- Power type: Steam
- Designer: James Stirling (1835–1917)
- Builder: Kilmarnock Locomotive Works
- Build date: 1873-1877
- Total produced: 22
- Configuration:: ​
- • Whyte: 4-4-0
- Gauge: 4 ft 8+1⁄2 in (1,435 mm)
- Leading dia.: 3 ft 7 in (1.09 m)
- Driver dia.: 7 ft 1 in (2.16 m)
- Wheelbase: 4 ft 10 in (1.47 m) + 7 ft 2.75 in (2.2035 m)
- Loco weight: 39 LT (40 t)
- Fuel type: Coal
- Water cap.: 1,800 imp gal (8,200 L; 2,200 US gal)
- Boiler pressure: 140 psi (0.97 MPa)
- Cylinders: two
- Cylinder size: 18 in × 26 in (460 mm × 660 mm)
- Withdrawn: 1894-1901
- Disposition: 17 renewed as G&SWR 194 Class remainder scrapped

= G&SWR 6 Class =

The Glasgow and South Western Railway (GSWR) 6 class were a class of twenty-two 4-4-0 steam locomotives built in 1873. They were designed by James Stirling to handle express passenger trains taken over from the Midland Railway at Carlisle between there and Glasgow on the newly opened Glasgow and Kilmarnock Joint Railway.

== Development ==
The twenty-two examples of this class were designed by James Stirling for the GSWR and built at Kilmarnock Locomotive Works (Works Nos. between 95 and 127) between 1873 and 1877. They were numbered irregularly, and not in chronological order between 3 and 115, to fill gaps in the sequence of running numbers.
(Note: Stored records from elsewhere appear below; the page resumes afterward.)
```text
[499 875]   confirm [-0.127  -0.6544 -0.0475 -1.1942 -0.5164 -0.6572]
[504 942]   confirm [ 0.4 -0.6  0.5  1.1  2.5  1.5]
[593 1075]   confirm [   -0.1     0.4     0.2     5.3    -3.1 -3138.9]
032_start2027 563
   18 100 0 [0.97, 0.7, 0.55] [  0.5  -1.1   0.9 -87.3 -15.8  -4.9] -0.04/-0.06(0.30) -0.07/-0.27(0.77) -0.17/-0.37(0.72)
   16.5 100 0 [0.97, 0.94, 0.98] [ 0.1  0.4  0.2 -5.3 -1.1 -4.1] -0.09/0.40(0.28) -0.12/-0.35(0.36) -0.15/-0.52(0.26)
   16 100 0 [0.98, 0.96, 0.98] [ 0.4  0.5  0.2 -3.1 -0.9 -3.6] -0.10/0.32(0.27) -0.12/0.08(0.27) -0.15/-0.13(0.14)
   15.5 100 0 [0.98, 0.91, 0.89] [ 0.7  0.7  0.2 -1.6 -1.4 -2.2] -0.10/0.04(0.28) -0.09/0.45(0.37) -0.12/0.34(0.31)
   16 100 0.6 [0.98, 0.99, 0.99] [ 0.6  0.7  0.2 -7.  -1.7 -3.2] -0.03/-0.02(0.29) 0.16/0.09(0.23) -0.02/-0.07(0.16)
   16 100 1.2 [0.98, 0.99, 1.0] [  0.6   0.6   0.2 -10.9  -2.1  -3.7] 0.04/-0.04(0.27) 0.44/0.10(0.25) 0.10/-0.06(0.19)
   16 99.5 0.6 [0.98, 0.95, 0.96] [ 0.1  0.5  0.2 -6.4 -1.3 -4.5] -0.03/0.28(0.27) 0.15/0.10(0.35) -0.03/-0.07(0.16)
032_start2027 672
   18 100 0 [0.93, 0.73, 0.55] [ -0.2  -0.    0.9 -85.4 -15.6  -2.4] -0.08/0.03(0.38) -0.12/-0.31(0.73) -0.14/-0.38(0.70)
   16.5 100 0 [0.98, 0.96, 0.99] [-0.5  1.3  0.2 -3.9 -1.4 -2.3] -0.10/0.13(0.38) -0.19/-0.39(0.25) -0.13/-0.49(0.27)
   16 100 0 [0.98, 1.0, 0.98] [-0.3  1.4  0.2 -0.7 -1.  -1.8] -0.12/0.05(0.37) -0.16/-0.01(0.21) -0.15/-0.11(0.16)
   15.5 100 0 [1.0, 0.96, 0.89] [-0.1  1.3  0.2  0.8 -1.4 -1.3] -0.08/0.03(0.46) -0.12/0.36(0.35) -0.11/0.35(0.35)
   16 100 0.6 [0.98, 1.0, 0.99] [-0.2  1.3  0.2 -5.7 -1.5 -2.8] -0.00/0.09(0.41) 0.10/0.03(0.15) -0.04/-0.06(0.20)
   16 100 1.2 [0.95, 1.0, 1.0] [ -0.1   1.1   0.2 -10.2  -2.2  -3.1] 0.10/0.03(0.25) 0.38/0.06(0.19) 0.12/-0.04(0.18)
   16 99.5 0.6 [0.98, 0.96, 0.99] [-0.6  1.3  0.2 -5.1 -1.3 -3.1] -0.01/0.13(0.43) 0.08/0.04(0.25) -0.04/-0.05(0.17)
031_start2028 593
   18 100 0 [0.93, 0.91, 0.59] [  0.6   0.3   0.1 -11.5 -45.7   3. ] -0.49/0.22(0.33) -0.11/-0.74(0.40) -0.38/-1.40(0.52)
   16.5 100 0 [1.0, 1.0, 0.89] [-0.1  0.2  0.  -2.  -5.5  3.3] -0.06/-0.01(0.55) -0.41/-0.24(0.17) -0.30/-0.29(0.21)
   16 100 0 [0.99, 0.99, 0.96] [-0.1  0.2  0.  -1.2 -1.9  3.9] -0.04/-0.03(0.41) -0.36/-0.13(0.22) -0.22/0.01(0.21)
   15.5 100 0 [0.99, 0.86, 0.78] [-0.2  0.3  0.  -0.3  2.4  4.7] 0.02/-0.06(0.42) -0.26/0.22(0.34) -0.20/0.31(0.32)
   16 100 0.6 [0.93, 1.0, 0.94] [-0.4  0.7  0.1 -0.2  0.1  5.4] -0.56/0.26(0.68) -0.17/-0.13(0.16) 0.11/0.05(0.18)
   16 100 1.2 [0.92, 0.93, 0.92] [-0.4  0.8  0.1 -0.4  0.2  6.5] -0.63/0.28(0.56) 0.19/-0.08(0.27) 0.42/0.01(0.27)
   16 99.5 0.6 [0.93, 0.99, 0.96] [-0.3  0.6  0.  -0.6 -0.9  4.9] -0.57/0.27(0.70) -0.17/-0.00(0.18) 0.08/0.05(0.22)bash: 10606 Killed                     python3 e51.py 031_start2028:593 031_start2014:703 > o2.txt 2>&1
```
The members of the class were fitted with domeless boilers and a cut away cab. The first locomotive (No. 6) was fitted with a spring balance type safety valve, but the remainder had those of Ramsbottom design over the centre of the boiler.

No. 106 was exhibited at the Darlington Exhibition in 1875.

==Withdrawal ==
The bulk of the class, including all the rebuilds were 'renewed' (i.e. substantially rebuilt) as G&SWR 194 Class by James Manson between 1895 and 1900, but five were scrapped between 1894 and 1897.